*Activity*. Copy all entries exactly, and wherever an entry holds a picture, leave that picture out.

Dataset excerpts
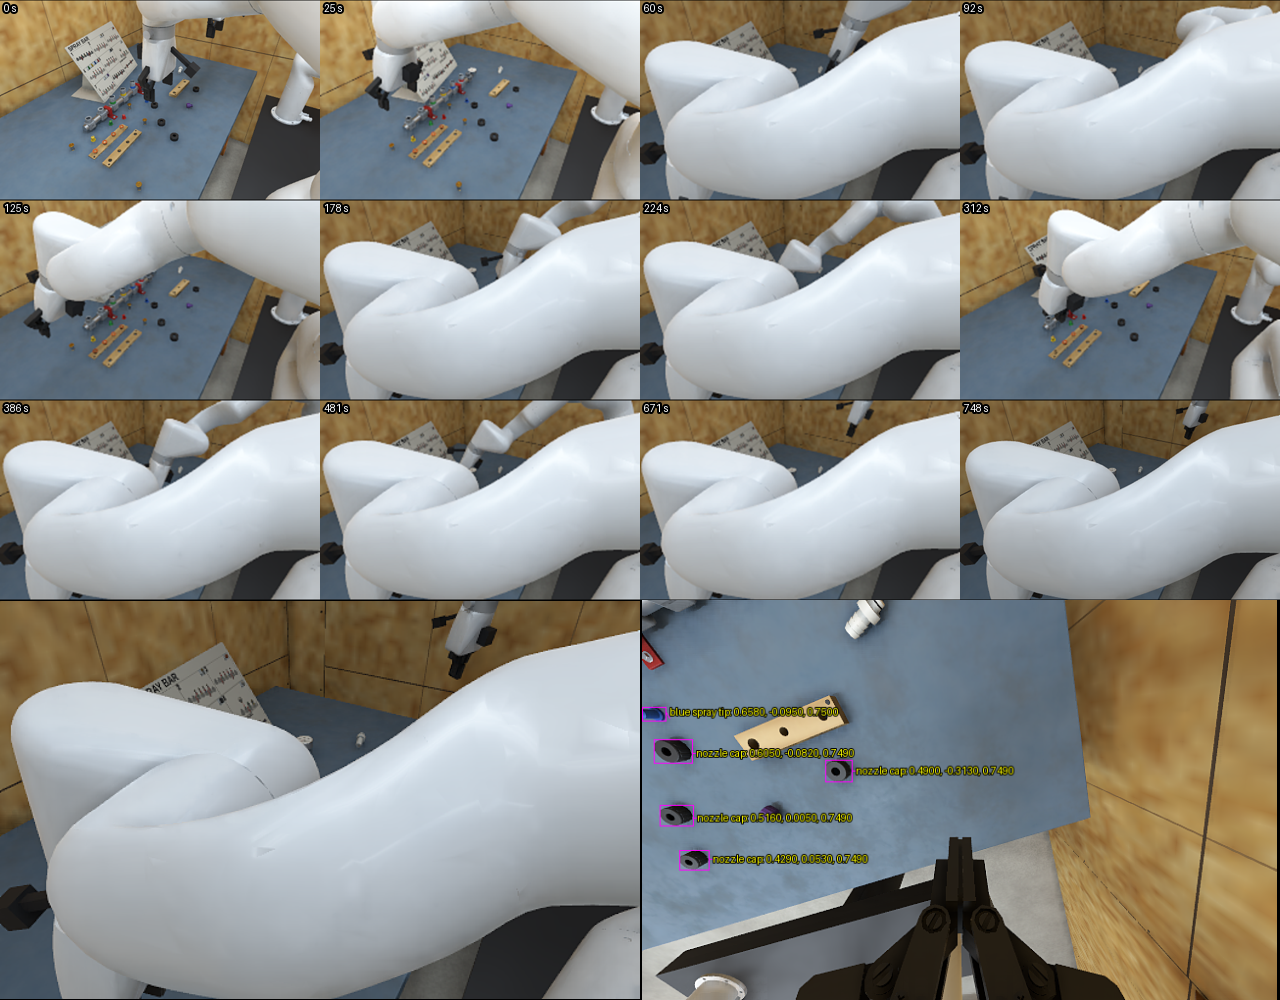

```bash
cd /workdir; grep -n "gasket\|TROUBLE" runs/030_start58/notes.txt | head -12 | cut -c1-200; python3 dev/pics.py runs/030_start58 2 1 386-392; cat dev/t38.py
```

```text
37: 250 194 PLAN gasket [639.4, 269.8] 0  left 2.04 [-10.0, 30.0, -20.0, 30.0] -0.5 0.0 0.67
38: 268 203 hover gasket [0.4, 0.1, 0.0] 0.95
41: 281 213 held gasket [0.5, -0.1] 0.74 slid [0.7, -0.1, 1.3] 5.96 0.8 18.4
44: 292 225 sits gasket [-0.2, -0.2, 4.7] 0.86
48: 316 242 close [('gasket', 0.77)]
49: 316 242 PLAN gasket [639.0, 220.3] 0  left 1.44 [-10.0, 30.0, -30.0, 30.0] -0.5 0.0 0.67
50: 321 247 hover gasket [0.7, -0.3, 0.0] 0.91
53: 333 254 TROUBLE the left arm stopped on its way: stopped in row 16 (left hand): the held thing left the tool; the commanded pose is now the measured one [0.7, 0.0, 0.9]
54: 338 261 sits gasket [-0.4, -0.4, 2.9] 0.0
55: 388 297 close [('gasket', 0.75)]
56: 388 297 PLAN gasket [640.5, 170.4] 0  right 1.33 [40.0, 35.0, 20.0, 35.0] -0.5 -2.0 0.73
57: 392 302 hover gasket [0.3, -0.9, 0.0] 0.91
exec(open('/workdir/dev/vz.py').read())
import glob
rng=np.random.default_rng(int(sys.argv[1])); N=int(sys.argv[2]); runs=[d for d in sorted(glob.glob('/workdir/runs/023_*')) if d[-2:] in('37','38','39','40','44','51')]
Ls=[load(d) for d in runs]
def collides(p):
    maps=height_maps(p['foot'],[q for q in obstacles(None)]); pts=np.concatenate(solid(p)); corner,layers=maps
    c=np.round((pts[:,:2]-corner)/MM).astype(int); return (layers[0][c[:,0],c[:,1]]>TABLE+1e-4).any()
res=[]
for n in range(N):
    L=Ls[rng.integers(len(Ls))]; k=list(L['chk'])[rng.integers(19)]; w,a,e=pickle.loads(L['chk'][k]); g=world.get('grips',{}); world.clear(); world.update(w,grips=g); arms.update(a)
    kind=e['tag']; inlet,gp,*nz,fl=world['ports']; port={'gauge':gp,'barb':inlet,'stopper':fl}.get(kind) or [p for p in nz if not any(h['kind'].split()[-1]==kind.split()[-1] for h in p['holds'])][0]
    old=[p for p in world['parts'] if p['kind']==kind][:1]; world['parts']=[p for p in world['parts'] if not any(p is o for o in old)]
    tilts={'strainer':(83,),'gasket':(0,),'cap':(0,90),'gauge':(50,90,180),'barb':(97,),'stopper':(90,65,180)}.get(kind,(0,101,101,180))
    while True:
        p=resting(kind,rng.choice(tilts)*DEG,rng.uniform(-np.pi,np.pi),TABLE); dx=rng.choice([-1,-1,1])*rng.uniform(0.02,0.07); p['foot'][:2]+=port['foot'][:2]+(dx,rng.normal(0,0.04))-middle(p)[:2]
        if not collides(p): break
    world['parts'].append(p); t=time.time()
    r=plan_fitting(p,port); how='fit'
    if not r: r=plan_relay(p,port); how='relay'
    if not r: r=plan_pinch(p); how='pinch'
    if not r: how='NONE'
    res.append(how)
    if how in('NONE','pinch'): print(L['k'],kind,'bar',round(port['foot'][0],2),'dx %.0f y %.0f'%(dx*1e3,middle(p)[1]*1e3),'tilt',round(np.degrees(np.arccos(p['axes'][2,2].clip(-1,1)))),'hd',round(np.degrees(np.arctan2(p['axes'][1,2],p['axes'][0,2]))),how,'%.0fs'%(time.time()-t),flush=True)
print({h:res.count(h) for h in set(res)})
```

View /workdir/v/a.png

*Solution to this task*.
```bash
cd /workdir; grep -n "gasket\|TROUBLE" runs/030_start58/notes.txt | head -12 | cut -c1-200; python3 dev/pics.py runs/030_start58 2 1 386-392; cat dev/t38.py
```

```text
37: 250 194 PLAN gasket [639.4, 269.8] 0  left 2.04 [-10.0, 30.0, -20.0, 30.0] -0.5 0.0 0.67
38: 268 203 hover gasket [0.4, 0.1, 0.0] 0.95
41: 281 213 held gasket [0.5, -0.1] 0.74 slid [0.7, -0.1, 1.3] 5.96 0.8 18.4
44: 292 225 sits gasket [-0.2, -0.2, 4.7] 0.86
48: 316 242 close [('gasket', 0.77)]
49: 316 242 PLAN gasket [639.0, 220.3] 0  left 1.44 [-10.0, 30.0, -30.0, 30.0] -0.5 0.0 0.67
50: 321 247 hover gasket [0.7, -0.3, 0.0] 0.91
53: 333 254 TROUBLE the left arm stopped on its way: stopped in row 16 (left hand): the held thing left the tool; the commanded pose is now the measured one [0.7, 0.0, 0.9]
54: 338 261 sits gasket [-0.4, -0.4, 2.9] 0.0
55: 388 297 close [('gasket', 0.75)]
56: 388 297 PLAN gasket [640.5, 170.4] 0  right 1.33 [40.0, 35.0, 20.0, 35.0] -0.5 -2.0 0.73
57: 392 302 hover gasket [0.3, -0.9, 0.0] 0.91
exec(open('/workdir/dev/vz.py').read())
import glob
rng=np.random.default_rng(int(sys.argv[1])); N=int(sys.argv[2]); runs=[d for d in sorted(glob.glob('/workdir/runs/023_*')) if d[-2:] in('37','38','39','40','44','51')]
Ls=[load(d) for d in runs]
def collides(p):
    maps=height_maps(p['foot'],[q for q in obstacles(None)]); pts=np.concatenate(solid(p)); corner,layers=maps
    c=np.round((pts[:,:2]-corner)/MM).astype(int); return (layers[0][c[:,0],c[:,1]]>TABLE+1e-4).any()
res=[]
for n in range(N):
    L=Ls[rng.integers(len(Ls))]; k=list(L['chk'])[rng.integers(19)]; w,a,e=pickle.loads(L['chk'][k]); g=world.get('grips',{}); world.clear(); world.update(w,grips=g); arms.update(a)
    kind=e['tag']; inlet,gp,*nz,fl=world['ports']; port={'gauge':gp,'barb':inlet,'stopper':fl}.get(kind) or [p for p in nz if not any(h['kind'].split()[-1]==kind.split()[-1] for h in p['holds'])][0]
    old=[p for p in world['parts'] if p['kind']==kind][:1]; world['parts']=[p for p in world['parts'] if not any(p is o for o in old)]
    tilts={'strainer':(83,),'gasket':(0,),'cap':(0,90),'gauge':(50,90,180),'barb':(97,),'stopper':(90,65,180)}.get(kind,(0,101,101,180))
    while True:
        p=resting(kind,rng.choice(tilts)*DEG,rng.uniform(-np.pi,np.pi),TABLE); dx=rng.choice([-1,-1,1])*rng.uniform(0.02,0.07); p['foot'][:2]+=port['foot'][:2]+(dx,rng.normal(0,0.04))-middle(p)[:2]
        if not collides(p): break
    world['parts'].append(p); t=time.time()
    r=plan_fitting(p,port); how='fit'
    if not r: r=plan_relay(p,port); how='relay'
    if not r: r=plan_pinch(p); how='pinch'
    if not r: how='NONE'
    res.append(how)
    if how in('NONE','pinch'): print(L['k'],kind,'bar',round(port['foot'][0],2),'dx %.0f y %.0f'%(dx*1e3,middle(p)[1]*1e3),'tilt',round(np.degrees(np.arccos(p['axes'][2,2].clip(-1,1)))),'hd',round(np.degrees(np.arctan2(p['axes'][1,2],p['axes'][0,2]))),how,'%.0fs'%(time.time()-t),flush=True)
print({h:res.count(h) for h in set(res)})
```

View /workdir/v/a.png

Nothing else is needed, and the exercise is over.